Later in the Cold War, an
English public servant named Kim Philby was posted to Istanbul as First
Secretary of the British Embassy, a cover for his real role as a spy
for British intelligence agency MI6. But Philby was a traitorous
double-agent, also working for Russia’s KGB, and used his time in
Istanbul to frequent the Pera Palace to loosen-up staff from the
next-door American, as well as his own Embassy, at the bar.
And
he spent hours sipping on drinks while on an old 2-piece telephone at
the end of the bar, a phone that many believed he had been able to
manipulate to tap into lines into and out of the two embassies.
Philby
was later stripped of the OBE he’d been awarded for his British
Intelligence work, after helping two other British double-agents, Guy
Burgess and Donald Maclean escape to Russia, and himself defected to
Moscow as well.
But as intriguing as all this is, it has always
been overshadowed in the history of the Pera Palace by Agatha
Christie’s bizarre disappearance after writing Murder on the Orient
Express, and finally being found hiding in a small hotel in England’s
country Harrogate after an 11-day search.
She claimed not
knowing how she got there, blaming the shock discovery of her husband’s
infidelity for memory loss. But more weirdly, after her death in 1976 a
manager of the Pera Palas found a note in a hotel safe in Christie’s
handwriting: “The key to my disappearance will be found in my diary,”

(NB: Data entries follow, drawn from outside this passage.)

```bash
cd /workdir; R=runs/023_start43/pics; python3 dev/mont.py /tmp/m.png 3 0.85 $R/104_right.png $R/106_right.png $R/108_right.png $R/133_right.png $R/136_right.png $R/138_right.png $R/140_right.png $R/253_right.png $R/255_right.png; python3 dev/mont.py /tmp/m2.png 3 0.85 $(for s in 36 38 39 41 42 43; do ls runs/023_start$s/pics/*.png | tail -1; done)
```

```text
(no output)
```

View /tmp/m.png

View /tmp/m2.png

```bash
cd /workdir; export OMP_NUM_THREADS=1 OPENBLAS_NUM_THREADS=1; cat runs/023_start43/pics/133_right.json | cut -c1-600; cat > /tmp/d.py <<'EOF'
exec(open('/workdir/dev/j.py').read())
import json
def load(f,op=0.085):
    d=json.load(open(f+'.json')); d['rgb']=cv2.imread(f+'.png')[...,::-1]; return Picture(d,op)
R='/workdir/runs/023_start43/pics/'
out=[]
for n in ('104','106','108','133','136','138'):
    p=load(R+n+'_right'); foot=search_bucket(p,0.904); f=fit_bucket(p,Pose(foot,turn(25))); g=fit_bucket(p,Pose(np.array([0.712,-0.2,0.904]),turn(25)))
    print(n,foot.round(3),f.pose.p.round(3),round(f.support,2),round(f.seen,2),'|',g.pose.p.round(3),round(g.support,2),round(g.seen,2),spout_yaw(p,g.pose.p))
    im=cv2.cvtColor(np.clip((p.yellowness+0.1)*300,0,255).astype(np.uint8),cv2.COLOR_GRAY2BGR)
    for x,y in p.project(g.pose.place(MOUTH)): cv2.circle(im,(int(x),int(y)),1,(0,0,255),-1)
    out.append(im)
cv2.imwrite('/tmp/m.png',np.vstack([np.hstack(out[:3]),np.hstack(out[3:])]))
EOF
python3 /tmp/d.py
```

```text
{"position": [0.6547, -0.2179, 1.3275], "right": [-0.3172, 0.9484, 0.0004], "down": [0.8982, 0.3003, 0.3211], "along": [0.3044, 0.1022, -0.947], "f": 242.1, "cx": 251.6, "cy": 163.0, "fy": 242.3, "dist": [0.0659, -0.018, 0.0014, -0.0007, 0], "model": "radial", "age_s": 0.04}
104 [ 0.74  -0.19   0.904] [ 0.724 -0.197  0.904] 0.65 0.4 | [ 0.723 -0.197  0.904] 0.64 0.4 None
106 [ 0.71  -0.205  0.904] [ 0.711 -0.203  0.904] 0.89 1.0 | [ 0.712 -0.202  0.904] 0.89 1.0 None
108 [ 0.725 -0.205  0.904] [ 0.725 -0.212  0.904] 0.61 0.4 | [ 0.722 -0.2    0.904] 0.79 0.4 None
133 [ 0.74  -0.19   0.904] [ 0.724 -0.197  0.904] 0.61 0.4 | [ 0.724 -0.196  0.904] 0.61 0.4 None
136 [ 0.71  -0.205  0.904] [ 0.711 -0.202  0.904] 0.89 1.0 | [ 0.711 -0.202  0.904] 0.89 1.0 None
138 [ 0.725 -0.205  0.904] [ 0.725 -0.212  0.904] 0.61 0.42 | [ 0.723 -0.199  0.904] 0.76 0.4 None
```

it said. The manager called in a clairvoyant – who remarkably found a
key between a skirtingboard and floorboards of Christie’s room 411.
What
it would open is still a mystery, and as her diary has never been
found, the reason she hid the key there remains as intriguing
today as ever…
The just-completed refurbishment of the grand old
Pera Palace saw 30 guest rooms removed to allow more light into the
central foyer and lobby of the hotel, a new art deco restaurant named
Agatha opened in Christie’s honour, and the hotel’s room 101 in which
founder of the modern Turkish state, Kemal Ataturk regularly stayed,
refurbished as a museum to his memory.
Original gold-tinted
chandeliers have been re-touched with gold leaf, thousands of metres of
hand-laid marble and mahogany re-polished and re-stained, and while an
additional two modern lifts have been installed, the original 1890s
steel and timber “cage lift” has been retained and is still a popular
novelty with guests.
Guest rooms have been refurbished with 21st
century luxuries whilst retaining their late-Victorian theme, including
chairs individually hand-embroidered with English rose motifs.
The Pera Palace Hotel as been officially listed as a “national hotel-museum” and is well worth a visit when in Istanbul.